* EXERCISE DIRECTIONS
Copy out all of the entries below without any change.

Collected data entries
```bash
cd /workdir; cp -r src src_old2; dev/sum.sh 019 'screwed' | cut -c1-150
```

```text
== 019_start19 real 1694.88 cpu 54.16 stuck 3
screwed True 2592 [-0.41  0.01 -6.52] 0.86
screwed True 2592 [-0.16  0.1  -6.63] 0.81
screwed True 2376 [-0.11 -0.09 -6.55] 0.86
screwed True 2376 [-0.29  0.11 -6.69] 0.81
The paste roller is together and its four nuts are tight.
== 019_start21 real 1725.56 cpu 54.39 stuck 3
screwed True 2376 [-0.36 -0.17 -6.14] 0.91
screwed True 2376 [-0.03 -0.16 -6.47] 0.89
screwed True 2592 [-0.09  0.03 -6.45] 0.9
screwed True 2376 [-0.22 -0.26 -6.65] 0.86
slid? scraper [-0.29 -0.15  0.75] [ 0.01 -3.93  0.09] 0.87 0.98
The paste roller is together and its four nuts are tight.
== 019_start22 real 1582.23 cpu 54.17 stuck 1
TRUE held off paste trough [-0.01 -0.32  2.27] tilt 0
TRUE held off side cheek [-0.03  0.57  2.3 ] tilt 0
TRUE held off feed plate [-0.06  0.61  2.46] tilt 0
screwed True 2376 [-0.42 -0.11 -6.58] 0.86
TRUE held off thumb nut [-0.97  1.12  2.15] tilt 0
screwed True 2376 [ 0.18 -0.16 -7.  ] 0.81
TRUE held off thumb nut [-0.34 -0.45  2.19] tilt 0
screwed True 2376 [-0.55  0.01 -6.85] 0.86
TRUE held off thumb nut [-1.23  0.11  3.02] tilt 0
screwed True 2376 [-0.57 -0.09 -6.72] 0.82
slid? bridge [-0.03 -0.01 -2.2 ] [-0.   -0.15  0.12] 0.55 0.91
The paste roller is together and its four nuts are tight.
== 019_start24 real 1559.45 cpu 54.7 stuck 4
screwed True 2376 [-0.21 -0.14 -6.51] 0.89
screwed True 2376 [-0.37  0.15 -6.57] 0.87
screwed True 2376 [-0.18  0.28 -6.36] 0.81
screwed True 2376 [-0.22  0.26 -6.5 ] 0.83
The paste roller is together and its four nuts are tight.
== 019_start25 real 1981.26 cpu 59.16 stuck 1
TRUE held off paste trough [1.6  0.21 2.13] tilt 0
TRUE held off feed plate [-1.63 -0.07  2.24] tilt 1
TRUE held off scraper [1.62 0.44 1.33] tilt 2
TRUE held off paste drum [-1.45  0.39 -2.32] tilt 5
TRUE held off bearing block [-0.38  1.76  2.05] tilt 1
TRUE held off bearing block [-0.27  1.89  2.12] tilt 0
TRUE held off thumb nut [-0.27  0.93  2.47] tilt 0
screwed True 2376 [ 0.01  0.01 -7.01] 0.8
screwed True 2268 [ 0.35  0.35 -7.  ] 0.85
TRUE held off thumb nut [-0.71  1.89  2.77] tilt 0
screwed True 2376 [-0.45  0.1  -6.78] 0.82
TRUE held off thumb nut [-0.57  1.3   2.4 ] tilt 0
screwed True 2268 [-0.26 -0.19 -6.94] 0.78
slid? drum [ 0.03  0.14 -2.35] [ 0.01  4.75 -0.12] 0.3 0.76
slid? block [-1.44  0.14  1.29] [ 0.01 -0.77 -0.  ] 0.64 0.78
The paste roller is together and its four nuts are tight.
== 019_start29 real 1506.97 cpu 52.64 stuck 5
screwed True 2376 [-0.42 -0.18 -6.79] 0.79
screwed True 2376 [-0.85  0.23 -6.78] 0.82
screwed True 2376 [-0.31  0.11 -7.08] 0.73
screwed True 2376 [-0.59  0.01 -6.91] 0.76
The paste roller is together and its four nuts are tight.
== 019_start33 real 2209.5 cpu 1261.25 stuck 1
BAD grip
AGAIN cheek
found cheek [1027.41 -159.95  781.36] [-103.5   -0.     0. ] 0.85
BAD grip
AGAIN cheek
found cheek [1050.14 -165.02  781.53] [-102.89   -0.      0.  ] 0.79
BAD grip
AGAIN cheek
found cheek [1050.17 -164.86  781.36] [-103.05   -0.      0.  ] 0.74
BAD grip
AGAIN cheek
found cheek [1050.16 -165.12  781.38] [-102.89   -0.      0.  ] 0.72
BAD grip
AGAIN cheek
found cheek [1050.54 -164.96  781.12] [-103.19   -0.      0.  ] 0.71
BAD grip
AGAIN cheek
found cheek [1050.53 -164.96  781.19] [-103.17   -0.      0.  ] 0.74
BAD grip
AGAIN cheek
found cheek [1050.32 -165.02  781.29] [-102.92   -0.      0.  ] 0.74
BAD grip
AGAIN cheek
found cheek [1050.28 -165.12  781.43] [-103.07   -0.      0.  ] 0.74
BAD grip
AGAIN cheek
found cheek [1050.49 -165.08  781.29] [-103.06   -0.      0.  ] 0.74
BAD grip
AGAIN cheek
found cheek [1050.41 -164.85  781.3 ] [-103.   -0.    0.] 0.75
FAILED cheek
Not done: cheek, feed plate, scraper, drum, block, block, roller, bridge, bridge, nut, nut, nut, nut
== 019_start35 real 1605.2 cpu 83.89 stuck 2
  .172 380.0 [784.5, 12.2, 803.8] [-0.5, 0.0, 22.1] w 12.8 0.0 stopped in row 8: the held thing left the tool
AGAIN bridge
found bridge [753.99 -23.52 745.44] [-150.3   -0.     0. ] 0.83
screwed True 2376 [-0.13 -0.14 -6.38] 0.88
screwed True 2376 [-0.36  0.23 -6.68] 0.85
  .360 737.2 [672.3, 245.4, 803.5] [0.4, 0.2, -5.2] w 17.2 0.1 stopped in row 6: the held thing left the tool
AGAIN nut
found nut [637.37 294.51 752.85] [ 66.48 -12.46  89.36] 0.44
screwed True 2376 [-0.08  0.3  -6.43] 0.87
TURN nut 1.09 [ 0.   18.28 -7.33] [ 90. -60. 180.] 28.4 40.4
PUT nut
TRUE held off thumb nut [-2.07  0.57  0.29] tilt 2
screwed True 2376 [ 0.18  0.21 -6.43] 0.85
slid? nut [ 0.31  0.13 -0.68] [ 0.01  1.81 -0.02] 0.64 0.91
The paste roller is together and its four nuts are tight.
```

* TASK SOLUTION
```bash
cd /workdir; cp -r src src_old2; dev/sum.sh 019 'screwed' | cut -c1-150
```

```text
== 019_start19 real 1694.88 cpu 54.16 stuck 3
screwed True 2592 [-0.41  0.01 -6.52] 0.86
screwed True 2592 [-0.16  0.1  -6.63] 0.81
screwed True 2376 [-0.11 -0.09 -6.55] 0.86
screwed True 2376 [-0.29  0.11 -6.69] 0.81
The paste roller is together and its four nuts are tight.
== 019_start21 real 1725.56 cpu 54.39 stuck 3
screwed True 2376 [-0.36 -0.17 -6.14] 0.91
screwed True 2376 [-0.03 -0.16 -6.47] 0.89
screwed True 2592 [-0.09  0.03 -6.45] 0.9
screwed True 2376 [-0.22 -0.26 -6.65] 0.86
slid? scraper [-0.29 -0.15  0.75] [ 0.01 -3.93  0.09] 0.87 0.98
The paste roller is together and its four nuts are tight.
== 019_start22 real 1582.23 cpu 54.17 stuck 1
TRUE held off paste trough [-0.01 -0.32  2.27] tilt 0
TRUE held off side cheek [-0.03  0.57  2.3 ] tilt 0
TRUE held off feed plate [-0.06  0.61  2.46] tilt 0
screwed True 2376 [-0.42 -0.11 -6.58] 0.86
TRUE held off thumb nut [-0.97  1.12  2.15] tilt 0
screwed True 2376 [ 0.18 -0.16 -7.  ] 0.81
TRUE held off thumb nut [-0.34 -0.45  2.19] tilt 0
screwed True 2376 [-0.55  0.01 -6.85] 0.86
TRUE held off thumb nut [-1.23  0.11  3.02] tilt 0
screwed True 2376 [-0.57 -0.09 -6.72] 0.82
slid? bridge [-0.03 -0.01 -2.2 ] [-0.   -0.15  0.12] 0.55 0.91
The paste roller is together and its four nuts are tight.
== 019_start24 real 1559.45 cpu 54.7 stuck 4
screwed True 2376 [-0.21 -0.14 -6.51] 0.89
screwed True 2376 [-0.37  0.15 -6.57] 0.87
screwed True 2376 [-0.18  0.28 -6.36] 0.81
screwed True 2376 [-0.22  0.26 -6.5 ] 0.83
The paste roller is together and its four nuts are tight.
== 019_start25 real 1981.26 cpu 59.16 stuck 1
TRUE held off paste trough [1.6  0.21 2.13] tilt 0
TRUE held off feed plate [-1.63 -0.07  2.24] tilt 1
TRUE held off scraper [1.62 0.44 1.33] tilt 2
TRUE held off paste drum [-1.45  0.39 -2.32] tilt 5
TRUE held off bearing block [-0.38  1.76  2.05] tilt 1
TRUE held off bearing block [-0.27  1.89  2.12] tilt 0
TRUE held off thumb nut [-0.27  0.93  2.47] tilt 0
screwed True 2376 [ 0.01  0.01 -7.01] 0.8
screwed True 2268 [ 0.35  0.35 -7.  ] 0.85
TRUE held off thumb nut [-0.71  1.89  2.77] tilt 0
screwed True 2376 [-0.45  0.1  -6.78] 0.82
TRUE held off thumb nut [-0.57  1.3   2.4 ] tilt 0
screwed True 2268 [-0.26 -0.19 -6.94] 0.78
slid? drum [ 0.03  0.14 -2.35] [ 0.01  4.75 -0.12] 0.3 0.76
slid? block [-1.44  0.14  1.29] [ 0.01 -0.77 -0.  ] 0.64 0.78
The paste roller is together and its four nuts are tight.
== 019_start29 real 1506.97 cpu 52.64 stuck 5
screwed True 2376 [-0.42 -0.18 -6.79] 0.79
screwed True 2376 [-0.85  0.23 -6.78] 0.82
screwed True 2376 [-0.31  0.11 -7.08] 0.73
screwed True 2376 [-0.59  0.01 -6.91] 0.76
The paste roller is together and its four nuts are tight.
== 019_start33 real 2209.5 cpu 1261.25 stuck 1
BAD grip
AGAIN cheek
found cheek [1027.41 -159.95  781.36] [-103.5   -0.     0. ] 0.85
BAD grip
AGAIN cheek
found cheek [1050.14 -165.02  781.53] [-102.89   -0.      0.  ] 0.79
BAD grip
AGAIN cheek
found cheek [1050.17 -164.86  781.36] [-103.05   -0.      0.  ] 0.74
BAD grip
AGAIN cheek
found cheek [1050.16 -165.12  781.38] [-102.89   -0.      0.  ] 0.72
BAD grip
AGAIN cheek
found cheek [1050.54 -164.96  781.12] [-103.19   -0.      0.  ] 0.71
BAD grip
AGAIN cheek
found cheek [1050.53 -164.96  781.19] [-103.17   -0.      0.  ] 0.74
BAD grip
AGAIN cheek
found cheek [1050.32 -165.02  781.29] [-102.92   -0.      0.  ] 0.74
BAD grip
AGAIN cheek
found cheek [1050.28 -165.12  781.43] [-103.07   -0.      0.  ] 0.74
BAD grip
AGAIN cheek
found cheek [1050.49 -165.08  781.29] [-103.06   -0.      0.  ] 0.74
BAD grip
AGAIN cheek
found cheek [1050.41 -164.85  781.3 ] [-103.   -0.    0.] 0.75
FAILED cheek
Not done: cheek, feed plate, scraper, drum, block, block, roller, bridge, bridge, nut, nut, nut, nut
== 019_start35 real 1605.2 cpu 83.89 stuck 2
  .172 380.0 [784.5, 12.2, 803.8] [-0.5, 0.0, 22.1] w 12.8 0.0 stopped in row 8: the held thing left the tool
AGAIN bridge
found bridge [753.99 -23.52 745.44] [-150.3   -0.     0. ] 0.83
screwed True 2376 [-0.13 -0.14 -6.38] 0.88
screwed True 2376 [-0.36  0.23 -6.68] 0.85
  .360 737.2 [672.3, 245.4, 803.5] [0.4, 0.2, -5.2] w 17.2 0.1 stopped in row 6: the held thing left the tool
AGAIN nut
found nut [637.37 294.51 752.85] [ 66.48 -12.46  89.36] 0.44
screwed True 2376 [-0.08  0.3  -6.43] 0.87
TURN nut 1.09 [ 0.   18.28 -7.33] [ 90. -60. 180.] 28.4 40.4
PUT nut
TRUE held off thumb nut [-2.07  0.57  0.29] tilt 2
screwed True 2376 [ 0.18  0.21 -6.43] 0.85
slid? nut [ 0.31  0.13 -0.68] [ 0.01  1.81 -0.02] 0.64 0.91
The paste roller is together and its four nuts are tight.
```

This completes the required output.